Posts Tagged ‘kohlrabi beet salad’

Food as Cosmic Imperative: Seek out new foods and new combinations

Tuesday, June 9th, 2009

Kohlrabi Salad with Beets, Radish and Sunflower Sprouts

kohlrabi-radish-salad

This was what I had:  produce that looked more like it had hurtled through our atmosphere than pushed up through the soil. Sputnik and Alouette 1 on a plate.

sputnik-kohlrabi

sputnik-beet

A bowl that conjured up a swirling galaxy:

milky-way-bowl

Primordial ooze.

primordial-ooze

Ropey, DNA-like garlic scapes (oh, work with me here).

scapes

And this:

planet-ginger

I asked for a rock of ginger and received a space station.

Foreign as it looked, it was all local.  Every last ingredient, save for the ginger and citrus. My self-assigned mission was straightforward: to eat all this lively produce raw. I didn’t want to lose any of the vibrancy – or nutrients – to cooking.

So yes, you’re all so smart. The weird little sputnik-esque vegetable that I teased with last time is kohlrabi. Okay, well did you know that even though it’s associated with Asian cooking, it hails from northern Europe? Did you know that the word kohlrabi is a German one that literally means cabbage-turnip, and that this gives only a faint indication of what to expect when you bite in?  A member of the Brassica genus (same as cabbage and broccoli), the above-ground growing bulbs come in both white-green and purple. And not a bit of it need be wasted — tennis-ball sized bulbs are ideal, and when the plant is young like this the leaves may be eaten too.

purple-kohlrabi

So I’m curious to know – who has eaten kohlrabi? Who likes it and who doesn’t? It’s not terribly popular in the US yet, though I’m seeing more and more of it at the local markets this year, which must mean that that consumers are at least giving it a try. What do you make with it?

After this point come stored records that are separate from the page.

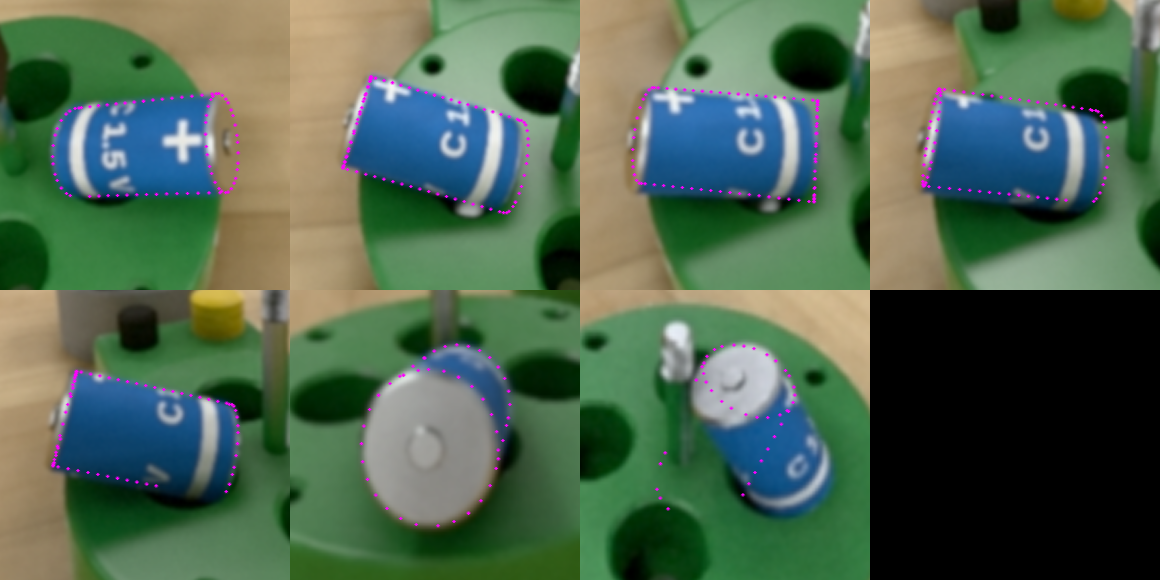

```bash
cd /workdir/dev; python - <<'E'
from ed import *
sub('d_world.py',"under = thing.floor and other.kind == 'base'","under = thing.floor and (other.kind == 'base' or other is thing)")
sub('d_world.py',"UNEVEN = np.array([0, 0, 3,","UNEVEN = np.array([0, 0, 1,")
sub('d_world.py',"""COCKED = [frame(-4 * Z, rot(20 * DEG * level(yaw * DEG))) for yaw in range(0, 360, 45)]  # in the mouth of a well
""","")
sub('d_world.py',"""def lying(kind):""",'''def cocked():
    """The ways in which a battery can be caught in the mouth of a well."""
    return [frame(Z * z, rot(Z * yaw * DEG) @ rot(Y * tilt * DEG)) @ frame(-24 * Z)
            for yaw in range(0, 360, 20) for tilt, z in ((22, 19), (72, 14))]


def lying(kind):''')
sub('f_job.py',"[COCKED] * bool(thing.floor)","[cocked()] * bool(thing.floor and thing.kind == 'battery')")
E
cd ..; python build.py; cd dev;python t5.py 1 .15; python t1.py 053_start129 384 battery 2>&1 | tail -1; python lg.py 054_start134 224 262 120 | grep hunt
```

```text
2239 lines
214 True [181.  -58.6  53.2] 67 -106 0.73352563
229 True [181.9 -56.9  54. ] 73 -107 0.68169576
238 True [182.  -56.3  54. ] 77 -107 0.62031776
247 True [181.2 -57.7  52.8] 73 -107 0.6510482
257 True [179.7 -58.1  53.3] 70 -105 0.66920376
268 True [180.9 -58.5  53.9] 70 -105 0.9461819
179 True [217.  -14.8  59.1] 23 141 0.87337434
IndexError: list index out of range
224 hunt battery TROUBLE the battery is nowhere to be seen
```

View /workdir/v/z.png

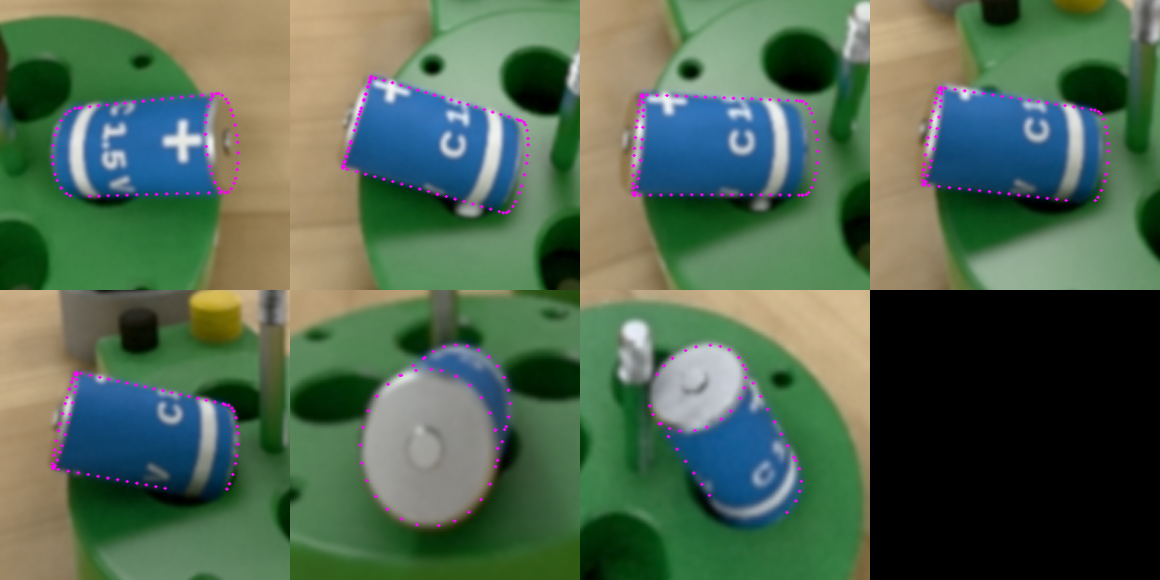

Those of you who haven’t eaten it must be wondering: what’s it taste like? To my palate, it’s a cross between cabbage and radish – cruciferous and slightly peppery when raw, with a hint of potato (which is why they are so good added to mashed tubers). Cooked, it becomes creamy and rich.

sprouts

The recipe:

Kohlrabi Salad with Beets, Radish and Sunflower Sprouts
2 tennis-ball sized kohlrabi bulbs
2 small beets
2 carrots
3 radishes
1/3 cup sunflower sprouts (pea shoots or even alfalfa sprouts work here too)

Orange-Ginger Vinaigrette
1 generous tablespoon fresh ginger
½ garlic scape, diced
1 small shallot, diced
½ cup canola oil, plus one tablespoon
1 teaspoon dry mustard
2 tablespoons orange juice
Zest of half of one orange
2 tablespoons champagne vinegar or white wine vinegar
1 teaspoon honey
Salt
Fresh ground pepper

scapes-ginger-half dressed-salad-half

For the salad: The key to success lies in slicing these veggies in such a way that they don’t make your jaw tired when you eat it. It’s a fair amount of work, but I find it best to first peel the veggies, then using the peeler, slice the beet, kohlrabi into thin rounds. Then using a knife, further slice these pieces  into thin sticks. Use the peeler to also cut the carrot and radishes into delicate pieces – there is no need to further cut these with a knife. Combine the sliced kohlrabi, beet, radish and carrot in a large salad bowl. Chop the sunflower sprouts into smaller pieces and sit these in.

For the vinaigrette, in a large skillet sauté the ginger, scape and shallot in a tablespoon of oil. Cook them very lightly, just to remove some of the bite from the ginger, which can be overwhelming. In a small bowl, combine the orange juice, orange zest, and vinegar. Add the salt and stir until it dissolves. Add the honey and combine well. Sprinkle in the dry mustard and whisk until it is incorporated. Finally, whisk in the oil, then add salt and pepper. Very lightly dress the kohlrabi salad – you can always add more vinaigrette but you can’t take it away.